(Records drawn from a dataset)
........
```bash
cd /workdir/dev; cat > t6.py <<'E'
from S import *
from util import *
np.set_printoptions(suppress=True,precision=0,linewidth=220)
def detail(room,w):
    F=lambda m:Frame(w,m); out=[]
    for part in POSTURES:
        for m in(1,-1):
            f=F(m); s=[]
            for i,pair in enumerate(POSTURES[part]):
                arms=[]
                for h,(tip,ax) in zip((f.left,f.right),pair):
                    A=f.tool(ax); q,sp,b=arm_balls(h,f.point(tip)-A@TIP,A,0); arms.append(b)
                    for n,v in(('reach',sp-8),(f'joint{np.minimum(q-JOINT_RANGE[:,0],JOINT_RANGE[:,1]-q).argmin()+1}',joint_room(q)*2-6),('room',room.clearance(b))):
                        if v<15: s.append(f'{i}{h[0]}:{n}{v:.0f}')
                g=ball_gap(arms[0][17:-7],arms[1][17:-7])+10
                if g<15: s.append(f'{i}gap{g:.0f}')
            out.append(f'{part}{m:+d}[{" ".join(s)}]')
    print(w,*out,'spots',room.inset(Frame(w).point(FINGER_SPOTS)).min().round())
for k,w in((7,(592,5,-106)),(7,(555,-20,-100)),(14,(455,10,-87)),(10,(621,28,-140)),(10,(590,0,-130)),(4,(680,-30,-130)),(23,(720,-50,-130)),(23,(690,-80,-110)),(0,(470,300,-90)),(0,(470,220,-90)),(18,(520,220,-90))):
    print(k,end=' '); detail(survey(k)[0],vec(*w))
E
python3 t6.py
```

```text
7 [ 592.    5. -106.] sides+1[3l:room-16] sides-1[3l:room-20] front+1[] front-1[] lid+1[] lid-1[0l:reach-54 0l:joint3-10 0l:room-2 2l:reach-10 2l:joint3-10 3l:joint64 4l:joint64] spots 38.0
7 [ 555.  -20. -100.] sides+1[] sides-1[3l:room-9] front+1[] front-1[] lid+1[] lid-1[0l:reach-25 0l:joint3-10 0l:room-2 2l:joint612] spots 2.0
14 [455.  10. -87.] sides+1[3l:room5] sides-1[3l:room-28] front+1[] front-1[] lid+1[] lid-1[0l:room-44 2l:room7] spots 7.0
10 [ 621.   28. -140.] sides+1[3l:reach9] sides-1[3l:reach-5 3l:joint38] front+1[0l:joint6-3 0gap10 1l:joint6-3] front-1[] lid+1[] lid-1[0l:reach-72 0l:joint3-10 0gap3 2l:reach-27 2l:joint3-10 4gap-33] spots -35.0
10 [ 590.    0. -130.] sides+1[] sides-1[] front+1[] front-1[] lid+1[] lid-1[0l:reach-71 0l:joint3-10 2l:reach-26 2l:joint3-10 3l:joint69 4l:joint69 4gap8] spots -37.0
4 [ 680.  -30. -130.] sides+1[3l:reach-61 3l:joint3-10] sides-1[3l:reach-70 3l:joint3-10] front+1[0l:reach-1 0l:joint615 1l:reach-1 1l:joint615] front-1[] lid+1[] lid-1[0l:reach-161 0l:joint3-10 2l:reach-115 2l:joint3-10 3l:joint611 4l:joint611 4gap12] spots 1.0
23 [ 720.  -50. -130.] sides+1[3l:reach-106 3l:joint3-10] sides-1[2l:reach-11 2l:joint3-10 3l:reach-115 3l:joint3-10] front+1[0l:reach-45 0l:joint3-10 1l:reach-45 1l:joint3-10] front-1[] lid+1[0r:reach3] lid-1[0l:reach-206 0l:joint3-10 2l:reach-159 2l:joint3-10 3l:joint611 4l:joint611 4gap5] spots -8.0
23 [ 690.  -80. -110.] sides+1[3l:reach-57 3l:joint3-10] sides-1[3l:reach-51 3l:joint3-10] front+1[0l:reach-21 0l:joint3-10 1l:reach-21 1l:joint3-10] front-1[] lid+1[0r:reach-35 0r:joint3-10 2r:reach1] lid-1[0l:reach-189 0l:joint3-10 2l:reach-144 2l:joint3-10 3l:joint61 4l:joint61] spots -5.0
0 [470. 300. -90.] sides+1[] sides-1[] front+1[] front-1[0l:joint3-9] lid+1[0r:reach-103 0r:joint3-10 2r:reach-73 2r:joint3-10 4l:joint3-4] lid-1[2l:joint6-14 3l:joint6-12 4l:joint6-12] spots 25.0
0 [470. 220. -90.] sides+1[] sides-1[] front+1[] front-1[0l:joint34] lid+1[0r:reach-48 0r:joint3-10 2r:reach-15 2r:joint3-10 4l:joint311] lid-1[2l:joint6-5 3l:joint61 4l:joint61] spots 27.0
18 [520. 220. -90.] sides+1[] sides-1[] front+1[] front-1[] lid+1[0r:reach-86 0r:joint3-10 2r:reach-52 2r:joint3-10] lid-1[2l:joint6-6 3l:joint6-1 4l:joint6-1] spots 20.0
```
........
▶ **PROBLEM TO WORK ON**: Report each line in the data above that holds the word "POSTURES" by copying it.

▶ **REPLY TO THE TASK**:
    for part in POSTURES:
            for i,pair in enumerate(POSTURES[part]):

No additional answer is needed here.